Aerospace Engineering – (M.Sc.)

Contents

The structure of the programme consists of a set of courses to enhance basic skills as well as give an introduction to various aspects of aerospace engineering. The basic courses are compulsory and constitute about one third of the course work. Optional courses to be selected are grouped together in four different packages corresponding to a further specialisation in the direction of aeronautics, space, structures or systems. Finally, there is a Master's thesis project corresponding to 30 ECTS (see below).

Course overview
The purpose of the basic curriculum is to give a broad and interesting introduction to the field before you decide on a more specific track. In the first semester of the program, you take one introductory course in each discipline (aeronautics, space, structures and systems). Further, a course in theory and methodology of science is included in the second year, which is compulsory for all master students at KTH. The basic curriculum includes the following courses:

* Rocket science
* Lightweight structures and FEM
* Fundamentals of flight
* Systems engineering
* Theory and methodology of science

Aeronautics

The aeronautics track focuses on modeling, analysis and design of aircraft. The overall objectives are that you should be able to design and estimate the performance of an aircraft, compute its aerodynamic properties, simulate its motion in flight, and analyze how its aerodynamic and structural properties influence stability and control. The track is characterized by a strong interaction between theory and practice, and you will plan, perform and evaluate several wind tunnel tests during your education. An engineer with this profile is particularly attractive to companies working in aerodynamics and aeronautics. Some of the aeronautical courses are:

* Experimental aerodynamics
* Computational aerodynamics
* Flight mechanics

Space
The overall objectives of the space track are that you should be able to size and carry out a performance analysis of spacecraft, in particular rockets, and plan a geocentric or interplanetary space mission on a conceptual level. You will develop knowledge and skills in orbital mechanics and spacecraft dynamics. Particular emphasis is put on the space environment and spacecraft engineering for small and medium size satellites, including their design, instrumentation, navigation and control. As part of the courses in spacecraft engineering, you will also perform experiments in order to investigate for example power requirements, as well as thermal and radiation effects. An engineer with this profile is particularly attractive to companies working with spacecraft and satellite technology. Examples of courses in this track are:

* Space physics
* Space environment and spacecraft engineering
* Spacecraft dynamics

Structures

The Structures track focuses on lightweight materials and structures for the development of new engineering solutions and products.
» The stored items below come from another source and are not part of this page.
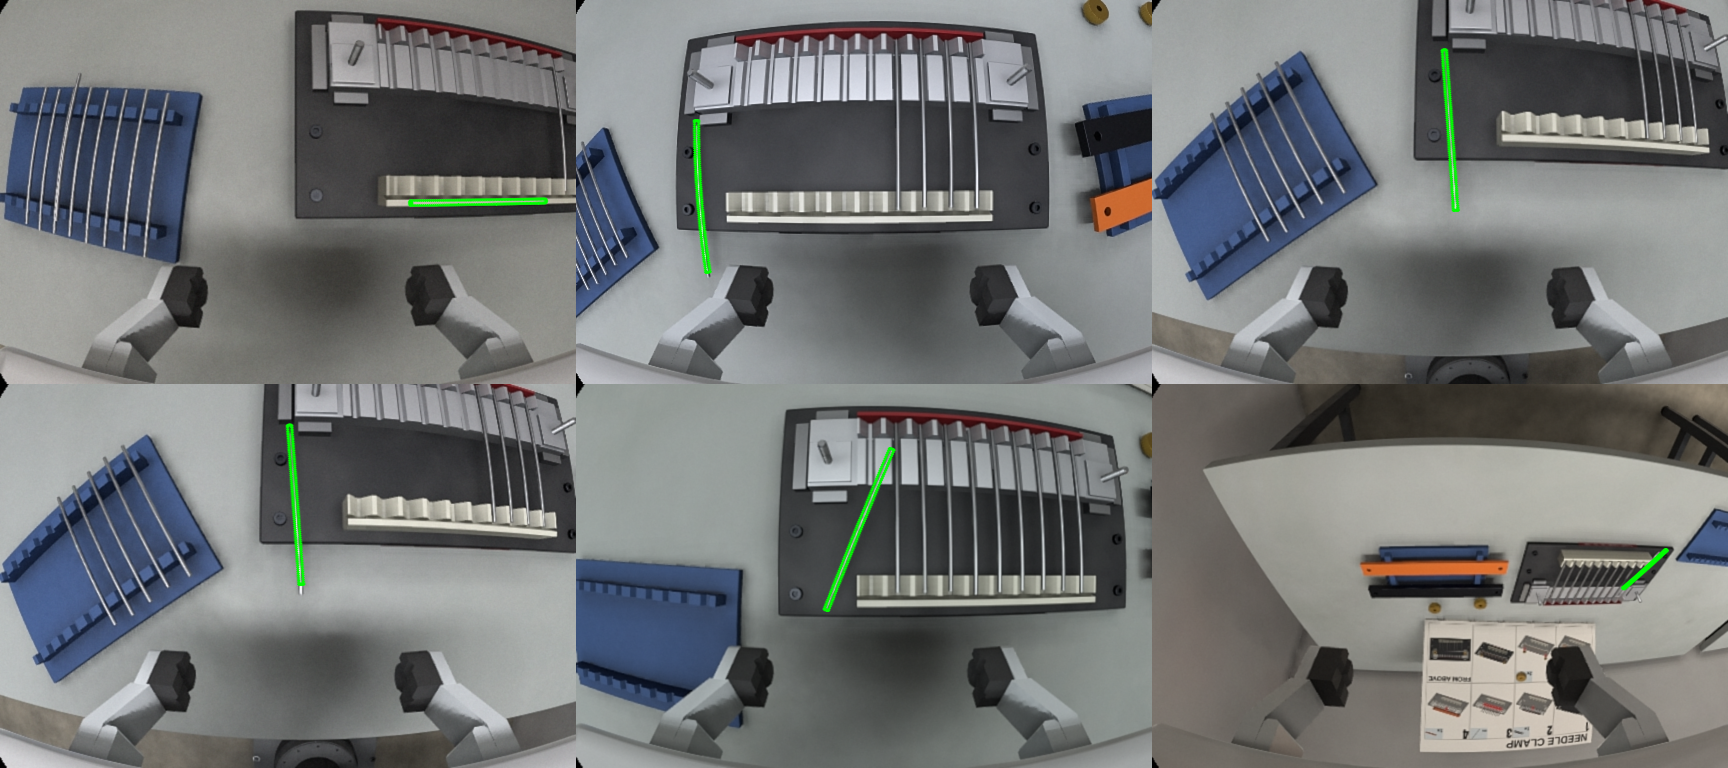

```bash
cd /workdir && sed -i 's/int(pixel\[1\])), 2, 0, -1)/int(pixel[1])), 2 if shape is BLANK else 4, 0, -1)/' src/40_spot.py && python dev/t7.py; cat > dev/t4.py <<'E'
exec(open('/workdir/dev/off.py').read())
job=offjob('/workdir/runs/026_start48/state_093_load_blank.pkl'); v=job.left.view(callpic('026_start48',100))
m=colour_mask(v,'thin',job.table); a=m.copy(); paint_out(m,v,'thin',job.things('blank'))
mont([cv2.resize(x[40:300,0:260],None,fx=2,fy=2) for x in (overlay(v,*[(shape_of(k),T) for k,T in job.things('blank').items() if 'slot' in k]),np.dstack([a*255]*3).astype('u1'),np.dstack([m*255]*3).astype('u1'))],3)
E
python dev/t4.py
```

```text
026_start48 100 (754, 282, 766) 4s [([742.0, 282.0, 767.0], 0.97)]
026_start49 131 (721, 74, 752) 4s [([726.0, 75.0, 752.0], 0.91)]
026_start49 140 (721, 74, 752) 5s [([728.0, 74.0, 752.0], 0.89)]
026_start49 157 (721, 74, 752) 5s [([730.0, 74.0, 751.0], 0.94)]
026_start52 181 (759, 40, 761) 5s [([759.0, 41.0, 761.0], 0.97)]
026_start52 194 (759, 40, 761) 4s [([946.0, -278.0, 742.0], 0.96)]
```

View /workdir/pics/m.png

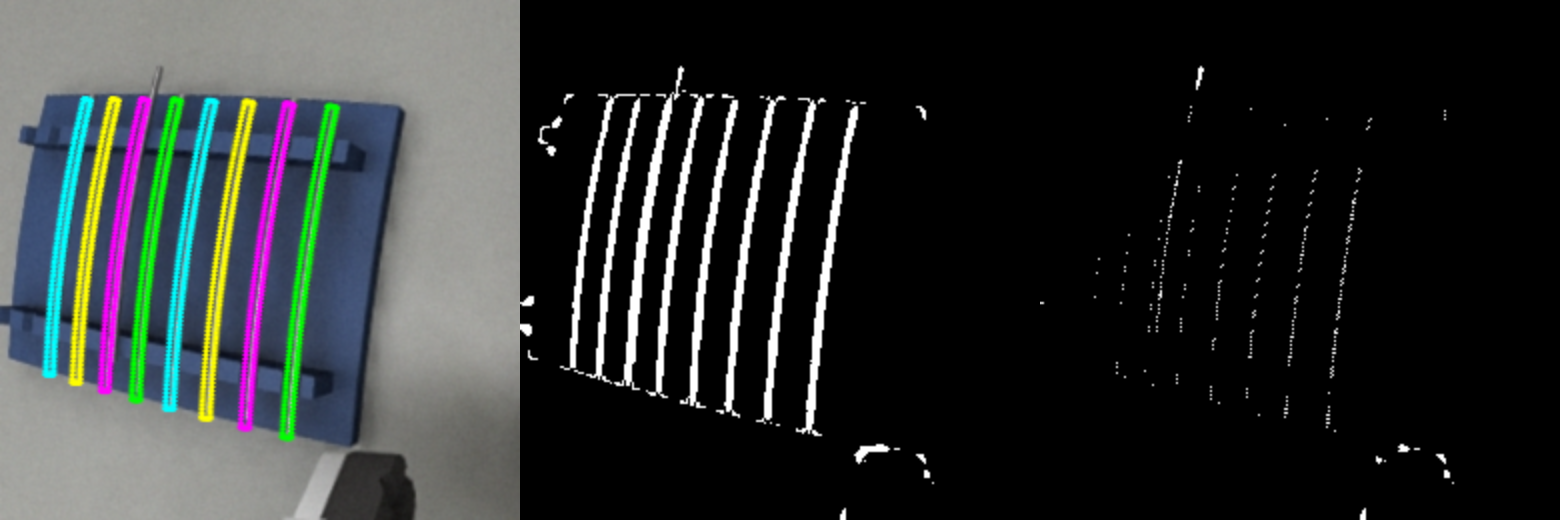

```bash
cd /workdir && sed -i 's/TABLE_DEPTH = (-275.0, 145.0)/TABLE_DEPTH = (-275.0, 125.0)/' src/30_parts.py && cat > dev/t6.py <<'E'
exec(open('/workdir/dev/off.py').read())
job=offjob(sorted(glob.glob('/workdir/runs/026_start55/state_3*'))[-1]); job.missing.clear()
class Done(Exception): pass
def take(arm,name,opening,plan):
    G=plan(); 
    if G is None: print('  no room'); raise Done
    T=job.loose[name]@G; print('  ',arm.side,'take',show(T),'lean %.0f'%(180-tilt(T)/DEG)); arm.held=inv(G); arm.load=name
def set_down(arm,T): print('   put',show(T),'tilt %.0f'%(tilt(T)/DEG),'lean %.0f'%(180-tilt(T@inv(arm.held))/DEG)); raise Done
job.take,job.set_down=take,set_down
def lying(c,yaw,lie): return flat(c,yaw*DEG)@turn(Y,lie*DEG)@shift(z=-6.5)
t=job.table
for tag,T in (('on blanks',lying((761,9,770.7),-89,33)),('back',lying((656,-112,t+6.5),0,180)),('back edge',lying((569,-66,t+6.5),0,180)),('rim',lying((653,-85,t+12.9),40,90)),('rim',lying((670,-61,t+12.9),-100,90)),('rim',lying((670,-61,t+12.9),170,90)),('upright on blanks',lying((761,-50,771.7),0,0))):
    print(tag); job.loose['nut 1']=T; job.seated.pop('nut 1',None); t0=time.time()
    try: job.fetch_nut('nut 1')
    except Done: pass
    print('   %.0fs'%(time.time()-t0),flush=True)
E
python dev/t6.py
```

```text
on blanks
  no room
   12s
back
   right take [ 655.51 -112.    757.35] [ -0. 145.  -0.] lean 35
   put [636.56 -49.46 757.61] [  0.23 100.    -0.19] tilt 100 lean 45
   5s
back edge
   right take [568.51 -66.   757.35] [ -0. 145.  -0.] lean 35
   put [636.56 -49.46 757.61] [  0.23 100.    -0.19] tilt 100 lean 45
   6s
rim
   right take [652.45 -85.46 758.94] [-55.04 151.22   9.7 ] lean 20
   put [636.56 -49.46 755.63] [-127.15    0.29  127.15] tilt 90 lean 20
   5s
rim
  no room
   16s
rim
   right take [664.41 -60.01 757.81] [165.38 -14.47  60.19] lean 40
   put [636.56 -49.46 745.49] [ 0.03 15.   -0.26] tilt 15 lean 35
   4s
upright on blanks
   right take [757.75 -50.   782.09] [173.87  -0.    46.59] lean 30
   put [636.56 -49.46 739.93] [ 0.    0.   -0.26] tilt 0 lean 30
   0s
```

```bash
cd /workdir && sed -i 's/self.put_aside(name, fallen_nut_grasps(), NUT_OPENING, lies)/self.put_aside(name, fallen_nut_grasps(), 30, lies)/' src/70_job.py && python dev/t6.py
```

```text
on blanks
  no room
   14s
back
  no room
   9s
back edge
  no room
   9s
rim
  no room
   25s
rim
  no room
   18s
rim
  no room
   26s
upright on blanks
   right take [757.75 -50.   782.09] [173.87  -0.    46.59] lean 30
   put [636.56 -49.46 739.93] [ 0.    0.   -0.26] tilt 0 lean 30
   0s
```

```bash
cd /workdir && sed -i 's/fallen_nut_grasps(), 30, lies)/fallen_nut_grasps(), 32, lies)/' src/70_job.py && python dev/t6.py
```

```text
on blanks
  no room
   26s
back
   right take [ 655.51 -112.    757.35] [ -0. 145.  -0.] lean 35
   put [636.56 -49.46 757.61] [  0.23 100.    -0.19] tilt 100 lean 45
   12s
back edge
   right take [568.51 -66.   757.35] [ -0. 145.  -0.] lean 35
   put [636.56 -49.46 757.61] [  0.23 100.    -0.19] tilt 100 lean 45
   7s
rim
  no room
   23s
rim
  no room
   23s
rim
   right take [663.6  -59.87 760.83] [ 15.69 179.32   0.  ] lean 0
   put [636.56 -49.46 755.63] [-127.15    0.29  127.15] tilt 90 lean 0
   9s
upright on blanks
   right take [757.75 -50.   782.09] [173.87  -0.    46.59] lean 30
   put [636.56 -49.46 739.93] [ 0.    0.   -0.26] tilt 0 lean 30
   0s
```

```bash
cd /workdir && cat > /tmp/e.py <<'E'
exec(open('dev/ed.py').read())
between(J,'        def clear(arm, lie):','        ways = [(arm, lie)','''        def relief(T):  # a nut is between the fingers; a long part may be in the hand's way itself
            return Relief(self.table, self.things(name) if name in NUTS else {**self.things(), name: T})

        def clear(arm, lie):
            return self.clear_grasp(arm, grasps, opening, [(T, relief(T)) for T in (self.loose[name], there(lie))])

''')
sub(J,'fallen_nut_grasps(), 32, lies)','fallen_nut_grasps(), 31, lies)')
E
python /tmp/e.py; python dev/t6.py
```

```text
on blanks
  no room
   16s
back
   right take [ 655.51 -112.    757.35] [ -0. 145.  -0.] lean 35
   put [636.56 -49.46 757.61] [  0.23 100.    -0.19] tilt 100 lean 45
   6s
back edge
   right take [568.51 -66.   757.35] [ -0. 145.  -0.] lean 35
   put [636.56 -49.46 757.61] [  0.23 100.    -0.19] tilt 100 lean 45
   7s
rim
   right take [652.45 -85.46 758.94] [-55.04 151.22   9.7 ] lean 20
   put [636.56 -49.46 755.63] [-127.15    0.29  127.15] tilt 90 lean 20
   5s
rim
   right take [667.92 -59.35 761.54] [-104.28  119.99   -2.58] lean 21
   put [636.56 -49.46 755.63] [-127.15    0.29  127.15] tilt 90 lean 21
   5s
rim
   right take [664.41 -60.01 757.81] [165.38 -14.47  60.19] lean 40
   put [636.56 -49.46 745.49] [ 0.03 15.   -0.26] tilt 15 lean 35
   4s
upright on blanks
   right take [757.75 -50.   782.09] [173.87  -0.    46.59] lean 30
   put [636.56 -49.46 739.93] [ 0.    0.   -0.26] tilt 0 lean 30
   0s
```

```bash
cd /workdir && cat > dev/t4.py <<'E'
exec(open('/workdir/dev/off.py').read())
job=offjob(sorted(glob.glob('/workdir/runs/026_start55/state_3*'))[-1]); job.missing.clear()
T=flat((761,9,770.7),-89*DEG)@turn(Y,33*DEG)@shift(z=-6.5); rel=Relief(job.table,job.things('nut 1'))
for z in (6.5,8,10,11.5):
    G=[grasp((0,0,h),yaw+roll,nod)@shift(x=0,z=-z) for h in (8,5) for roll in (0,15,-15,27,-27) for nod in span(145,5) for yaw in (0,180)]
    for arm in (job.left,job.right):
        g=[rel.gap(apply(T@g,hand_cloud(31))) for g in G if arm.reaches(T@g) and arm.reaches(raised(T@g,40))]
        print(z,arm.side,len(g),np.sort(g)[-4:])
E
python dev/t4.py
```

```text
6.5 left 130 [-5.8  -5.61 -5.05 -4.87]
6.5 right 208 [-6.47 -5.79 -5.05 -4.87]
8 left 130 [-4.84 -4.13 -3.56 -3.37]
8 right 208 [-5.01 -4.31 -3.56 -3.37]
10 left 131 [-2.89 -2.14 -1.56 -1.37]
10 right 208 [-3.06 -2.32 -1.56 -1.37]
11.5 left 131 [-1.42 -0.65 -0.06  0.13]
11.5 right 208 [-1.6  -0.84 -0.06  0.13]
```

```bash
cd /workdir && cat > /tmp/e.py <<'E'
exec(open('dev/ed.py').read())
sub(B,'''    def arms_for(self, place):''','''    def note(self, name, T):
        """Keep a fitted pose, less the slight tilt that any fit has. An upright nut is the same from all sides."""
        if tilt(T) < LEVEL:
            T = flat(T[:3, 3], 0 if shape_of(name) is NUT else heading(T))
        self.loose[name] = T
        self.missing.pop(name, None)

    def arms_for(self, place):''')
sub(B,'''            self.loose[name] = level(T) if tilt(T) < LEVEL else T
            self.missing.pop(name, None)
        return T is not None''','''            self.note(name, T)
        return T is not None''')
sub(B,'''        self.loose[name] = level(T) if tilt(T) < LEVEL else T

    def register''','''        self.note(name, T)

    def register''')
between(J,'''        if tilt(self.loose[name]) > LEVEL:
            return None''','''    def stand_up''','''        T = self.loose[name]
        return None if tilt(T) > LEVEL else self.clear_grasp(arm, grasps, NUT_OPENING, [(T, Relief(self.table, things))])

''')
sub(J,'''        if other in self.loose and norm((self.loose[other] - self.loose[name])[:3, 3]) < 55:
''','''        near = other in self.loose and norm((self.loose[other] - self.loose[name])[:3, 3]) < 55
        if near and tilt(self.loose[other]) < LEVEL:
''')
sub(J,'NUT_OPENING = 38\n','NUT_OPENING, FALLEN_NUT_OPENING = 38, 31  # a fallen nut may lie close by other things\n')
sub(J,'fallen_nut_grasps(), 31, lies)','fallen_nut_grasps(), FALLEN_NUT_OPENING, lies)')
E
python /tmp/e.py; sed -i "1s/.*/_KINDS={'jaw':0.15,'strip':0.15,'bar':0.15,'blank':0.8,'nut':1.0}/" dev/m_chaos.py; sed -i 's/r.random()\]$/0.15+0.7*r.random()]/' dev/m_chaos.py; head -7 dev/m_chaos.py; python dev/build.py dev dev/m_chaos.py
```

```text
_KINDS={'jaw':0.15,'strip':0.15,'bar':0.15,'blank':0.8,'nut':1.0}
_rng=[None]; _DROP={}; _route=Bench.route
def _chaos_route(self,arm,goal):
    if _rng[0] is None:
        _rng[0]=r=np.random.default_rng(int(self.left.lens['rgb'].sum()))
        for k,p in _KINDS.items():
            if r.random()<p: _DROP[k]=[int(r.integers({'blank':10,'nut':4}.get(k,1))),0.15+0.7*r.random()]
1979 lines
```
Reduced structural weight can be translated into improved structural efficiency, reduced costs for production and maintenance, and reduced environmental impact. Emphasis is put on fibre composites, non-metallic materials and sandwich structures, often used in constructions with extreme requirements. Overall, the student will develop knowledge and skills in analysis, design, optimization, materials, manufacturing and testing of lightweight structures. Fibre composites require a systems approach to the choice of materials, manufacturing processes and product design, which also prepares the student for a future role as an engineer working with development of new products or materials. A structural engineer is attractive to a large number of industries in aerospace-, naval- or automotive engineering, as well as smaller businesses working with manufacturing or innovation. Courses in the structures branch include:

* Fibre composites - analysis and design
* Fibre composites - materials and manufacturing
* Structural optimisation and sandwich design

Systems
Aircraft, rockets and satellites are very complex systems that are associated with extremely high costs for development and operation. In order to avoid incidents and costs due to malfunctions, the requirements on operational safety are extreme as well. The overall objective with the systems track is that you should be able to develop mathematical models of systems in order to perform analysis of their performance and reliability. You should also be able to use such models to improve the efficiency of complex and costly systems (for example an airline), or to design a system such that a malfunction in some part of the system only will have limited consequences for the system as a whole. An systems engineer is attractive to a large number of industries in various fields. Some of the associated courses are:

* Optimization
* Optimal control
* Control theory and practice

Master Thesis

You are finally required to perform an independent study in the form of a thesis project. The thesis project corresponds to 30 ECTS, which is equivalent to the scope of the required final project in the current Swedish civilingenjörsexamen. The purpose of the thesis project is that you should demonstrate the ability to perform independent project work, using and developing the skills obtained from the courses in the programme. The thesis topic can either be a small research project or an advanced engineering analysis or design project.

The thesis project can either be performed at a university or, more commonly, at a company in the aerospace sector with suitable infrastructure to provide sufficient supervision and resources for the project. You will have to be active in the process of finding a suitable thesis project in industry but KTH can provide some assistance in providing information about suitable points of contact. If you are an exchange student, you are recommended to find a thesis project in your country of permanent residence or in the country where you intend to start your professional career.